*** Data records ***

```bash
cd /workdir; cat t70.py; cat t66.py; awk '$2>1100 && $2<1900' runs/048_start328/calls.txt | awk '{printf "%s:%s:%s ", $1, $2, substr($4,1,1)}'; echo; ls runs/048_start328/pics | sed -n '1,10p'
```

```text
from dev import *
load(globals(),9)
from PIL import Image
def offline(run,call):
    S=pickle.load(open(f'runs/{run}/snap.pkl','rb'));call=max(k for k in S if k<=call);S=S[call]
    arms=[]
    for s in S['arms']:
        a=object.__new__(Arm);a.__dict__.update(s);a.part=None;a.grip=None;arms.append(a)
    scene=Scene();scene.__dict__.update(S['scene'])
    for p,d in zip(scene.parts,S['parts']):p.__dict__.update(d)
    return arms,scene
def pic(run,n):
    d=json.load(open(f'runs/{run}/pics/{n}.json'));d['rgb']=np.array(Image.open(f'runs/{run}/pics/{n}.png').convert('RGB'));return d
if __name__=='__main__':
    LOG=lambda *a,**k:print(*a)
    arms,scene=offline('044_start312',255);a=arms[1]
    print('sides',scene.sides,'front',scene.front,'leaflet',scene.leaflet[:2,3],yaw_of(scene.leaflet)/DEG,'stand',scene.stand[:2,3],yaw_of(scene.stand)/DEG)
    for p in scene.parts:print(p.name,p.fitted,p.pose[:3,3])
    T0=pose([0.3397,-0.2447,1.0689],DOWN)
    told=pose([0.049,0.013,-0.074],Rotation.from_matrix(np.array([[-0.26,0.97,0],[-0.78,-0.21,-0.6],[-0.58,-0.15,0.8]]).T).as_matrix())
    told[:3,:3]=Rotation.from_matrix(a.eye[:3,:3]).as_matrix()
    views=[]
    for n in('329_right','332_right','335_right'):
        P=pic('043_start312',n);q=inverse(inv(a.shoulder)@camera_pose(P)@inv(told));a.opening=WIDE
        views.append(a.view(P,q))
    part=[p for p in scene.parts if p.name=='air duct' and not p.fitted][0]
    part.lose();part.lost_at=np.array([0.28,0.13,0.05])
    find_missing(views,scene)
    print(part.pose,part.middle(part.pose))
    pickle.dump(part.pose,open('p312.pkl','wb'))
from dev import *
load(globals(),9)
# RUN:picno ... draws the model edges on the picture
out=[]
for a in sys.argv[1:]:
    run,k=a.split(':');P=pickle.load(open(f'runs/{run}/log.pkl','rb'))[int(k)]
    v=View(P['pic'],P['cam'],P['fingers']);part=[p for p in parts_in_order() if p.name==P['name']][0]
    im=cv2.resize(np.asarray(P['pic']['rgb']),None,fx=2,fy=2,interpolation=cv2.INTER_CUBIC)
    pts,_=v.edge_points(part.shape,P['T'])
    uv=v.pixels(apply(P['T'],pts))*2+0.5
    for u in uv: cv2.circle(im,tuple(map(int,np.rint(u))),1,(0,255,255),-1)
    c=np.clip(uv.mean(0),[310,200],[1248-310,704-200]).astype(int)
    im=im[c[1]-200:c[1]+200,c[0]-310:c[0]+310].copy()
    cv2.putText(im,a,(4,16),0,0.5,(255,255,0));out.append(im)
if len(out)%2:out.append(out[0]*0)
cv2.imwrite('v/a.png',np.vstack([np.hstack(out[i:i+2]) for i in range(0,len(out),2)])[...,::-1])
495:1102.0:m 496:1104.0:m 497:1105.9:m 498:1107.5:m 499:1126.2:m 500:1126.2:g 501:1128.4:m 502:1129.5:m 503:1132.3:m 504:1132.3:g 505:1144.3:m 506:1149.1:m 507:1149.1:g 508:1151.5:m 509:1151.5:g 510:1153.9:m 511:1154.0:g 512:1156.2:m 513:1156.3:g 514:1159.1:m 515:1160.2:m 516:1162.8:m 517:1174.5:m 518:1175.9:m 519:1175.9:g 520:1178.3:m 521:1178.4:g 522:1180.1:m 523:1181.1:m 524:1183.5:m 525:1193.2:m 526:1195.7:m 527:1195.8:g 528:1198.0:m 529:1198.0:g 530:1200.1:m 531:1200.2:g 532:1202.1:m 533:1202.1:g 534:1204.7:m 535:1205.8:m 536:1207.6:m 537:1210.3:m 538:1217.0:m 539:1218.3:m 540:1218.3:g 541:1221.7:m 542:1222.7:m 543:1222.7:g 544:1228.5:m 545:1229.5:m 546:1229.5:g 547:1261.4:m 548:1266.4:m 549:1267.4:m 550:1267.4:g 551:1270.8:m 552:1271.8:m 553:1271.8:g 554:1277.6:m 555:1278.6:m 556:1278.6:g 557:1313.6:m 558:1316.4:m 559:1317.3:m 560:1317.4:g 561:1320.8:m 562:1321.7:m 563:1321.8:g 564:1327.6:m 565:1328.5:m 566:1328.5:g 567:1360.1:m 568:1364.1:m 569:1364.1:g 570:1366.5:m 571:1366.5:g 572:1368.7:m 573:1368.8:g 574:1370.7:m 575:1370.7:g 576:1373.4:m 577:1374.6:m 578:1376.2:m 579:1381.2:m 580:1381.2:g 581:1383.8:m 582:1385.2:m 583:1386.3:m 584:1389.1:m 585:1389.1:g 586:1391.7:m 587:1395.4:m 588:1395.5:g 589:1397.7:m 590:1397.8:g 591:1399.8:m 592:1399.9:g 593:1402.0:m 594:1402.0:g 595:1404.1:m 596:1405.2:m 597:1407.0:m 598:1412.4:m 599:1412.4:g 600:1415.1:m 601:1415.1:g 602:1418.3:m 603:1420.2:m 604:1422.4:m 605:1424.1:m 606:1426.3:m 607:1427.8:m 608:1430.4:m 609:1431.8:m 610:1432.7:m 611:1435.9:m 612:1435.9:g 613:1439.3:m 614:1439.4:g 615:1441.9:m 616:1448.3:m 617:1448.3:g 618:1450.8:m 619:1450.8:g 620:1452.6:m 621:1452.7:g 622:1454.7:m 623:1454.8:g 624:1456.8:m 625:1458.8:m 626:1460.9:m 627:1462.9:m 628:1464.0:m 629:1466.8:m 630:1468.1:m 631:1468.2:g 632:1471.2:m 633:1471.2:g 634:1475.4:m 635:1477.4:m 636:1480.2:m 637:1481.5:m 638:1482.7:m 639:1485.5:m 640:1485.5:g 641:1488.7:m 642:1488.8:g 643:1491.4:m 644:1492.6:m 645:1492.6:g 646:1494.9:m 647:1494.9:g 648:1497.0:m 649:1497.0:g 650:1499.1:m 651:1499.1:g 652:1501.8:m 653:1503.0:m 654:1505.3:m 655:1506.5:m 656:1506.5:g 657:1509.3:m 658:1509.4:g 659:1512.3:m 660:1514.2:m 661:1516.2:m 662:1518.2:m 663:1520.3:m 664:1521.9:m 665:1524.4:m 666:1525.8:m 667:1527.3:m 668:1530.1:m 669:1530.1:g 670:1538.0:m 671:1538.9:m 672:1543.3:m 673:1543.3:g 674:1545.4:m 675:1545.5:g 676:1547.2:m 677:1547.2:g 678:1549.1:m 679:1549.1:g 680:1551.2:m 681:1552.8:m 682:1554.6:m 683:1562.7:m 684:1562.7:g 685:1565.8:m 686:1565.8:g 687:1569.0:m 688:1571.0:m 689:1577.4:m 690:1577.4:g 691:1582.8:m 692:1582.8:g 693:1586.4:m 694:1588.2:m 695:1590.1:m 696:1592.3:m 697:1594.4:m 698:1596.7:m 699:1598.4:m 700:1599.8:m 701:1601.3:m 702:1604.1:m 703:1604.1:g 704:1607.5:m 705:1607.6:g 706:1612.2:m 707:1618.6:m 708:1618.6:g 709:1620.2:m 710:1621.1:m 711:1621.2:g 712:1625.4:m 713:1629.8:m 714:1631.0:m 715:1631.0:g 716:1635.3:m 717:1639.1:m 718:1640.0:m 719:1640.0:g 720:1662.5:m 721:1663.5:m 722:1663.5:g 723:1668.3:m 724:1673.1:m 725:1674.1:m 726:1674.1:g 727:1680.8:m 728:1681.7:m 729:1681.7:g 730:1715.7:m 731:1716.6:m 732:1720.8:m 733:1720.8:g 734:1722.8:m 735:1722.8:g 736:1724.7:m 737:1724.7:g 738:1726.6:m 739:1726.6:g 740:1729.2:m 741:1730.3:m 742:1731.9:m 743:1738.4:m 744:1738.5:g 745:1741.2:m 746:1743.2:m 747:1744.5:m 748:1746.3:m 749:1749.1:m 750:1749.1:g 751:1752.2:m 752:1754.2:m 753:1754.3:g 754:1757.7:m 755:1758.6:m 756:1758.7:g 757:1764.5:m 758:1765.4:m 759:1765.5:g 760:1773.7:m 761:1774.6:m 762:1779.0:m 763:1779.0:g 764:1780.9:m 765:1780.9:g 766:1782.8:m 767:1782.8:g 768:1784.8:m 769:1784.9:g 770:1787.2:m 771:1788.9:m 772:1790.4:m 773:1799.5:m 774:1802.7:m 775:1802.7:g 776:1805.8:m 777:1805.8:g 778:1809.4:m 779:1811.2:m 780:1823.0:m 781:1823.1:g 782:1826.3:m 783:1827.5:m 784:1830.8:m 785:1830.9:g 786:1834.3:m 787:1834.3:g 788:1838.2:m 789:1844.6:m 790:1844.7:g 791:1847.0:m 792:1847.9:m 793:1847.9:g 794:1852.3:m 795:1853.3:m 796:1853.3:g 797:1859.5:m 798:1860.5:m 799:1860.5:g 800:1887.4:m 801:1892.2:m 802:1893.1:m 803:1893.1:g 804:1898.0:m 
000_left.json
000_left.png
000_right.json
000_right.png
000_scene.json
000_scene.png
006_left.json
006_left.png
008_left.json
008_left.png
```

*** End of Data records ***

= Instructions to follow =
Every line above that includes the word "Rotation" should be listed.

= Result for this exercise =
    told=pose([0.049,0.013,-0.074],Rotation.from_matrix(np.array([[-0.26,0.97,0],[-0.78,-0.21,-0.6],[-0.58,-0.15,0.8]]).T).as_matrix())
    told[:3,:3]=Rotation.from_matrix(a.eye[:3,:3]).as_matrix()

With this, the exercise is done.